Veinte minutos después, al otro lado del Paseo del Prado, una docena de pavorreales la emprendía a picotazos contra los paseantes del parque del Retiro y una piara de cerdos devoraba los maceteros del paseo Recoletos y la plaza Cibeles. El teléfono no paraba de sonar en la comisaría de la Puerta del Sol en la que el agente Evaristo Besteiro cumplía servicio por décimo día consecutivo.
—Policía Nacional, ¿diga? —Besteiro posó las manos en el teclado —Repita, por favor. Se escucha muy mal.
No había terminado de teclear la dirección exacta del incidente cuando sonó otro teléfono.
—¿Está segura, señora? —insistió—. Le advierto que las falsas alarmas están. ¡Déjeme hablar! … ¡Le digo que las falsas alarmas están… están…!
Y sonó otro más.
—¡Que las falsas alarmas están penadas con multas de hasta treinta mil euros!
Repicó otro más.
—¡Comisaría! ¿Diga?
Y otro.
Cuantos más detalles y explicaciones aportaban los denunciantes, más persistente se hacía el efecto rebobinado de las voces al otro lado del teléfono. Besteiro pensó que algo, alguien, el destino quizá, venía a cobrarle todos los botellines que había bebido en los últimos quince años de su vida y que no desaparecían de su cuerpo por mucho que saliera a correr con la esperanza de dejarlos atrás.
Si sobrevivía al ataque de pánico de quince minutos que ya padecía desde antes de comenzar su turno, saldría de una vez por todas del armario y gritaría a los cuatro vientos la verdad: que él era un gato atrapado en un cuerpo humano.
—Espere un momento —el agente miró el reloj. Aún quedaban seis horas de servicio.
Europa cumplía el sexto mes de inmunidad tras la pandemia, pero las fronteras continuaban cerradas para evitar que los viajeros procedentes del resto de los continentes introdujeran nuevas variantes de un virus cuyo caso número cero provino de un murciélago que alguien compró en un mercado chino para hacer una sopa fría.

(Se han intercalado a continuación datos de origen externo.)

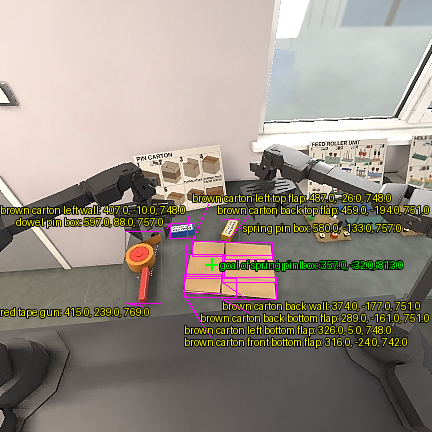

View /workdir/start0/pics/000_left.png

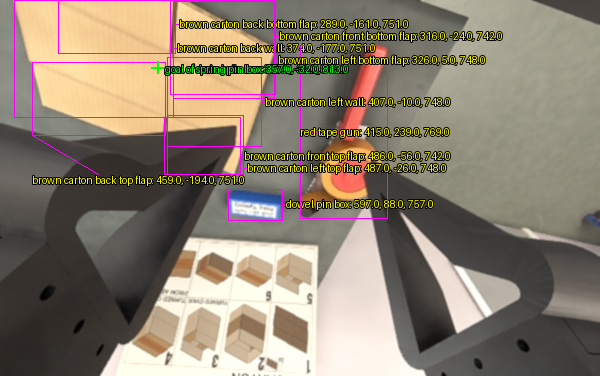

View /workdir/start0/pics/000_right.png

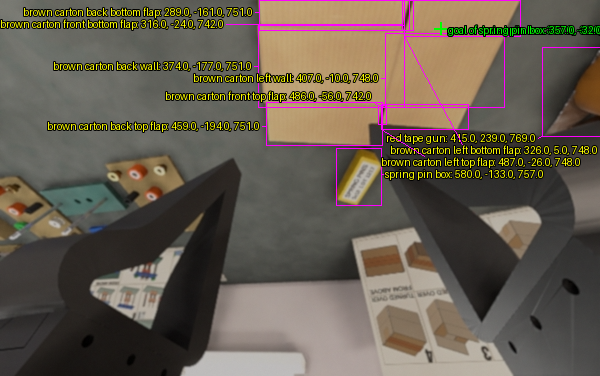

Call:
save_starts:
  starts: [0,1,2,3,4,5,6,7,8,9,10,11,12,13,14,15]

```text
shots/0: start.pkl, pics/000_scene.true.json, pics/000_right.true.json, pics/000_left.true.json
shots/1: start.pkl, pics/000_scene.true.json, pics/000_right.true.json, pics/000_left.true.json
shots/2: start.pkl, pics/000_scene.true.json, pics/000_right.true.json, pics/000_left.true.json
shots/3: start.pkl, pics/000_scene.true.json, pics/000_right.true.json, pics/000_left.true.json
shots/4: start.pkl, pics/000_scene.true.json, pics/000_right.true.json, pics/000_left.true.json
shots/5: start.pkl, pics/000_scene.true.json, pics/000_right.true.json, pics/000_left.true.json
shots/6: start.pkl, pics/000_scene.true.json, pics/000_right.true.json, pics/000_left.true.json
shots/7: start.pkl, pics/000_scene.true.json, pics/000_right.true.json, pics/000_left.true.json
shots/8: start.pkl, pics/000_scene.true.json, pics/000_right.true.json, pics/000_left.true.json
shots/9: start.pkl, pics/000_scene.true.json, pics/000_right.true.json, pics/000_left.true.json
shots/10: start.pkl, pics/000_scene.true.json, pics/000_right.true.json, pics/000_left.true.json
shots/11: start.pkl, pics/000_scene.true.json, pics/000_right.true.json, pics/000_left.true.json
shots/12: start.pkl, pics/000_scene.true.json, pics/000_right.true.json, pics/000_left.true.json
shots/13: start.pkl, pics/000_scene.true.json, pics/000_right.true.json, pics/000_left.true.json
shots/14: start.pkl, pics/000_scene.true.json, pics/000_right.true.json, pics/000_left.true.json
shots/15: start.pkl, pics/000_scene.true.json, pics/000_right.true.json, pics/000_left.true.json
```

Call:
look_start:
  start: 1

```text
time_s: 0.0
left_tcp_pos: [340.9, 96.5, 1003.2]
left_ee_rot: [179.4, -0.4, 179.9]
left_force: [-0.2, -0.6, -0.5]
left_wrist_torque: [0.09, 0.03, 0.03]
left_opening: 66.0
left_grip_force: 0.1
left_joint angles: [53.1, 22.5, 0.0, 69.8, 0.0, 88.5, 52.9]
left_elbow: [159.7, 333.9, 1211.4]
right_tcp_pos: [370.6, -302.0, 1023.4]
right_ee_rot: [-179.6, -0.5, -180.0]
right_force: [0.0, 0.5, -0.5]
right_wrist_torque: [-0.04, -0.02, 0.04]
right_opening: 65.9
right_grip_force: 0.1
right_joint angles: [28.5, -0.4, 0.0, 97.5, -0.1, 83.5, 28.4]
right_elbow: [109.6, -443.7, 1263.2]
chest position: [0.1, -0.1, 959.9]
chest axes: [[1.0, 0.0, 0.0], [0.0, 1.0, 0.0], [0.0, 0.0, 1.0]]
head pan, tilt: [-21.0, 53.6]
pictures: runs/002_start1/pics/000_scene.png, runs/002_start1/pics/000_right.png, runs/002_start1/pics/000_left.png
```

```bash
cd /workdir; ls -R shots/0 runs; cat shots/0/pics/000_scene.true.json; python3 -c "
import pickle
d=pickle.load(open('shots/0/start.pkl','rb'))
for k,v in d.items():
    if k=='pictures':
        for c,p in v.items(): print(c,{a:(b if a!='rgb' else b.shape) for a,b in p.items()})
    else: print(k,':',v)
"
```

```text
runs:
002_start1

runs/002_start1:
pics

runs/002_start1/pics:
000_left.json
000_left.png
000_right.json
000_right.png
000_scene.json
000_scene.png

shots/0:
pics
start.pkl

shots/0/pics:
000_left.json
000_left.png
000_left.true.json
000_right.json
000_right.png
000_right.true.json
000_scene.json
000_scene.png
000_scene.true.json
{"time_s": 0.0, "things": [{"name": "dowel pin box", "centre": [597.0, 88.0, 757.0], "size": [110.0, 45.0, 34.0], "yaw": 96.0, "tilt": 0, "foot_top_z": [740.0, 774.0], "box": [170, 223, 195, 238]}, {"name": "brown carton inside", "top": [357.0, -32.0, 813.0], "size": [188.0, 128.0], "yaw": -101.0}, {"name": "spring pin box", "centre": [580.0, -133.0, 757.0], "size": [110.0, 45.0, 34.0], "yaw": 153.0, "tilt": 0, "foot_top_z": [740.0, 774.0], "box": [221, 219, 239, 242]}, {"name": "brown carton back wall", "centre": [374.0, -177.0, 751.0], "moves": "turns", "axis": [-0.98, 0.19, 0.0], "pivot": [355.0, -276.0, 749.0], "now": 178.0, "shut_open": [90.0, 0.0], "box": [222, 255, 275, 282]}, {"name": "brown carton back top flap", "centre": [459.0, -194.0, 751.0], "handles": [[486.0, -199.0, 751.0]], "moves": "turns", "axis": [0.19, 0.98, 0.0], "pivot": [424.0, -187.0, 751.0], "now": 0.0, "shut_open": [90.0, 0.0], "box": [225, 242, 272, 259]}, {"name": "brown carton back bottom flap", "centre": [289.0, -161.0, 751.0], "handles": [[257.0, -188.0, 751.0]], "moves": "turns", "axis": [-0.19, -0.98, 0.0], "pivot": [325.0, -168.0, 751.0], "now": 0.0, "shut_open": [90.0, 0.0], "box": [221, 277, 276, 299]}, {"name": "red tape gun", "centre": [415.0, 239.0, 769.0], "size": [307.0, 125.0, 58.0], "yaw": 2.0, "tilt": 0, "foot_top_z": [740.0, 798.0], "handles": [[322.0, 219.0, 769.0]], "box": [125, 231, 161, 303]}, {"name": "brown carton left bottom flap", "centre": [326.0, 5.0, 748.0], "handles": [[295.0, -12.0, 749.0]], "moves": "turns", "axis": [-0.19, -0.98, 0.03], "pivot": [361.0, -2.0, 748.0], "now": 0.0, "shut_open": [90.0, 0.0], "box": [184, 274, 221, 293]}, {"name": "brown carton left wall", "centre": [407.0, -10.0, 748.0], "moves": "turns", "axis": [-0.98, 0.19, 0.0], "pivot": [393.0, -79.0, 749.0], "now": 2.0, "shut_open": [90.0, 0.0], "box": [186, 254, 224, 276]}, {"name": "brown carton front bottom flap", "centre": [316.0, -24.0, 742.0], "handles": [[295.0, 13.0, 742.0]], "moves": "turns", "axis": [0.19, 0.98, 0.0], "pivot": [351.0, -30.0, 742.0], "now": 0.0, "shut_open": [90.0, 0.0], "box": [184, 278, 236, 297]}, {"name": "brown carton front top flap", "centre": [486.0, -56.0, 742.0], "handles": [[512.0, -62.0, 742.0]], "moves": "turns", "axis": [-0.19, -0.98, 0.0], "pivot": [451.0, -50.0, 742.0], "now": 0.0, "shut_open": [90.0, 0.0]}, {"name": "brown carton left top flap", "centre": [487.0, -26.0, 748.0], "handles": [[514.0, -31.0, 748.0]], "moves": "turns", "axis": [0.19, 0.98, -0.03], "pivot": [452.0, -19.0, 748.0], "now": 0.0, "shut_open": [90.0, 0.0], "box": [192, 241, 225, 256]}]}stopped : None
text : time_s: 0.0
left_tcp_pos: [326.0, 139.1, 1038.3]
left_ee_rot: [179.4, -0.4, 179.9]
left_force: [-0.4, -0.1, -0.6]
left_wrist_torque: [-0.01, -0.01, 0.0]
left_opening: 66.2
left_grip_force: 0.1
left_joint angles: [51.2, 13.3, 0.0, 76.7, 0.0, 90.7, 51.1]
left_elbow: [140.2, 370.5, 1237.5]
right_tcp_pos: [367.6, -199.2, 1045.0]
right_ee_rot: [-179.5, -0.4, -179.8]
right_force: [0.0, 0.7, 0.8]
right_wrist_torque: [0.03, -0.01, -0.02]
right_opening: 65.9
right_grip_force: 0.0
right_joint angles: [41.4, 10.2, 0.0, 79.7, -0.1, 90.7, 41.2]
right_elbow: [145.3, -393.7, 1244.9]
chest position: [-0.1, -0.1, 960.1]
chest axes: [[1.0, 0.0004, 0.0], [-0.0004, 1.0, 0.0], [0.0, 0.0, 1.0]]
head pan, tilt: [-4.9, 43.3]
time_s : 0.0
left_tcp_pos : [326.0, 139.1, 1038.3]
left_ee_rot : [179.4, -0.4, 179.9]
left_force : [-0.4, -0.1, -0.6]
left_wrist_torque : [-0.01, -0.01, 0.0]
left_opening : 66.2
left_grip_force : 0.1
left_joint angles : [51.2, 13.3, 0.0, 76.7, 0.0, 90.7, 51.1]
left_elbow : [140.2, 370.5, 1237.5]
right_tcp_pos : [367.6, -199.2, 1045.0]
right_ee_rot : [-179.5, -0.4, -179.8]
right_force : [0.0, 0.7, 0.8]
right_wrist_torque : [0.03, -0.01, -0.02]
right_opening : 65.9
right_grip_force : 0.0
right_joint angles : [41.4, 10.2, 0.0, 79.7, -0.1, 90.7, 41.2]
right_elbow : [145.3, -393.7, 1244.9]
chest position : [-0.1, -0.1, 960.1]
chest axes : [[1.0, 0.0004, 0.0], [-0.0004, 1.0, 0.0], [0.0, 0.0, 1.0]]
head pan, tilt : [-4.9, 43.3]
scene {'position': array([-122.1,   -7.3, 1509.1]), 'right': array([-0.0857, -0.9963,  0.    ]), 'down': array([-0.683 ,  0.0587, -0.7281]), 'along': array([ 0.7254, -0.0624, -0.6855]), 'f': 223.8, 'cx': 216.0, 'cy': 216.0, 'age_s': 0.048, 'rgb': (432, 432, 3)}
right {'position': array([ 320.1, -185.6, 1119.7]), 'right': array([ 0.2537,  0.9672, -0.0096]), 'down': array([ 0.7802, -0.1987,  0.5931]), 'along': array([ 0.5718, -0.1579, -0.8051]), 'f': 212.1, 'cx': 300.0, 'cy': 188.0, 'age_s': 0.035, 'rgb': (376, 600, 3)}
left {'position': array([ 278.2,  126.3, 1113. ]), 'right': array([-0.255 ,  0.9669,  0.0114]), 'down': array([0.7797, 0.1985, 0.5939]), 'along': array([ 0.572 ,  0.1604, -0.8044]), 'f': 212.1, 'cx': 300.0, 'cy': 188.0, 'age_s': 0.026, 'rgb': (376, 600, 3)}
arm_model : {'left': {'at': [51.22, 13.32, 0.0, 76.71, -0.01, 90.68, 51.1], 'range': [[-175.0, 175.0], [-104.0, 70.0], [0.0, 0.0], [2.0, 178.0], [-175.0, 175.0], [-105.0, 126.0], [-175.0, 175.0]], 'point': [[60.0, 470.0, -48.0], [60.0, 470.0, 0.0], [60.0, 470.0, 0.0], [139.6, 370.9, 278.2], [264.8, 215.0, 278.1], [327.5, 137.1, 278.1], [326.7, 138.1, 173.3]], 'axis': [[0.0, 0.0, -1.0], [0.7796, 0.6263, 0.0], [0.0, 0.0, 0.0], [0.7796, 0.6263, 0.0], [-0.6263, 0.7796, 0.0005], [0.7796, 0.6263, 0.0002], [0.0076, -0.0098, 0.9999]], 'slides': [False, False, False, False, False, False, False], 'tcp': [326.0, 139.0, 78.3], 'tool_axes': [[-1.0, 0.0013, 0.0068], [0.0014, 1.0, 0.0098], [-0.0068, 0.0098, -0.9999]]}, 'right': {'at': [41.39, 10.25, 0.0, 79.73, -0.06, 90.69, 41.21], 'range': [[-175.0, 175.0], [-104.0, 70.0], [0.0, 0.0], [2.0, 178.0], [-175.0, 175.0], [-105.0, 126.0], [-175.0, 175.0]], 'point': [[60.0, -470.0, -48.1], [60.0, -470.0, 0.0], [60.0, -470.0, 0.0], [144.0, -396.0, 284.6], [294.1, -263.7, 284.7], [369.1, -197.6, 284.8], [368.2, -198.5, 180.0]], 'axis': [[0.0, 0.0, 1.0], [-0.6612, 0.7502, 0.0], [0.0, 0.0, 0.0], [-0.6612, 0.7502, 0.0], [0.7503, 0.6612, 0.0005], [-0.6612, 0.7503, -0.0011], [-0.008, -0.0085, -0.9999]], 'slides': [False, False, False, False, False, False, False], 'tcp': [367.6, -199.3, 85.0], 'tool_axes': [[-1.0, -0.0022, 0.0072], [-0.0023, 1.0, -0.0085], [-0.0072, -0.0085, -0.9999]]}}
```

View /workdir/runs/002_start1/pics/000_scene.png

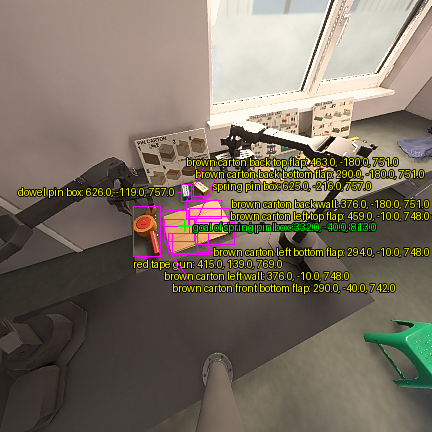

El cierre del comercio, la caída del turismo y el falso armisticio entre los académicos y las ministras de la lengua echó por tierra cualquier aspiración de paz y concordia. El año nuevo entró sin relevar al anterior y se abrió paso como una segunda temporada de la misma serie. Mientras la ciudad vivía una ola de manifestaciones protagonizadas por animales, el agente Besteiro se lamía el vello de los brazos, los académicos seguían tecleando sus soflamas en mayúsculas y los ganaderos se aferraban a sus bolígrafos Bic y sus libretas de cálculos.
—Dos por dos, cuatro, más el 15% de IVA —el ganadero de reses bravas mojó la punta de su bolígrafo con la lengua—, menos las retenciones por IRPF, ¡este trimestre sale a pagar!
—¡No, no, sale a devolver! —lo interrumpió el criador de bueyes gallegos.
—¡Suma! ¡Suma! ¡Resta! ¡Resta! —añadió el cajero que había conseguido volver a su puesto de trabajo tras el segundo desayuno y el desenjaule.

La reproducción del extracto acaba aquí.